The tactile stimulation hypothesis proposes that the loss of the baculum in humans is linked to the female choice for tactile stimulation: a boneless penis would be more flexible, facilitating a larger range of copulatory positions and whole body movement, giving females greater general physical stimulation.[44]
The mating system shift hypothesis proposes that the shift towards monogamy as the dominant reproductive strategy may have reduced the intensity of copulatory and post-copulatory sexual selection, and made the baculum obsolete.[45][46]

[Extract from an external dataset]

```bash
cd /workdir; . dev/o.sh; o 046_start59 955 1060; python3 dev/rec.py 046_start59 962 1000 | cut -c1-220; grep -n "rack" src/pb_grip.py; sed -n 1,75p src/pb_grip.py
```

Humans "evolved a mating system in which the male tended to accompany a particular female all the time to try to ensure paternity of her children"[15] which allows for frequent matings of short duration. Observation suggests that primates with a baculum only infrequently encounter females, but engage in longer periods of copulation that the baculum makes possible, thereby maximizing their chances of fathering the female's offspring. Human females exhibit concealed ovulation, also known as hidden estrus, meaning it is almost impossible to tell when the female is fertile (unless the cervical mucus is examined),[47] so frequent matings would be necessary to ensure paternity.[15][48][49]
Strengths and weaknesses of these hypotheses were revised in a 2021 study, which also proposed an alternative hypothesis: that conspecific aggression, in combination with the development of self-awareness, may have played a role in the loss. If the presence of a baculum exacerbated the prevalence and severity of penile injuries resulting from blunt trauma to a flaccid penis, increasing ability to foresee the consequences of their actions would also enable hominins to realise that these injuries are a useful tool in male-male competition. This behavioural innovation, planned conspecific aggression with the goal of temporary exclusion of competitors from the breeding pool, would create an environment in which a genetic mutation for a penis without a baculum (or with an unossified baculum) would strongly increase the fitness of the mutant phenotype. Along with the hominin propensity for social learning and cultural transmission, this hypothetical scenario may explain why this phenotype became fixed in all human populations.[50]
An alternative view is that its loss in humans is an example of neoteny during human evolution; late-stage fetal chimpanzees lack a baculum.[51]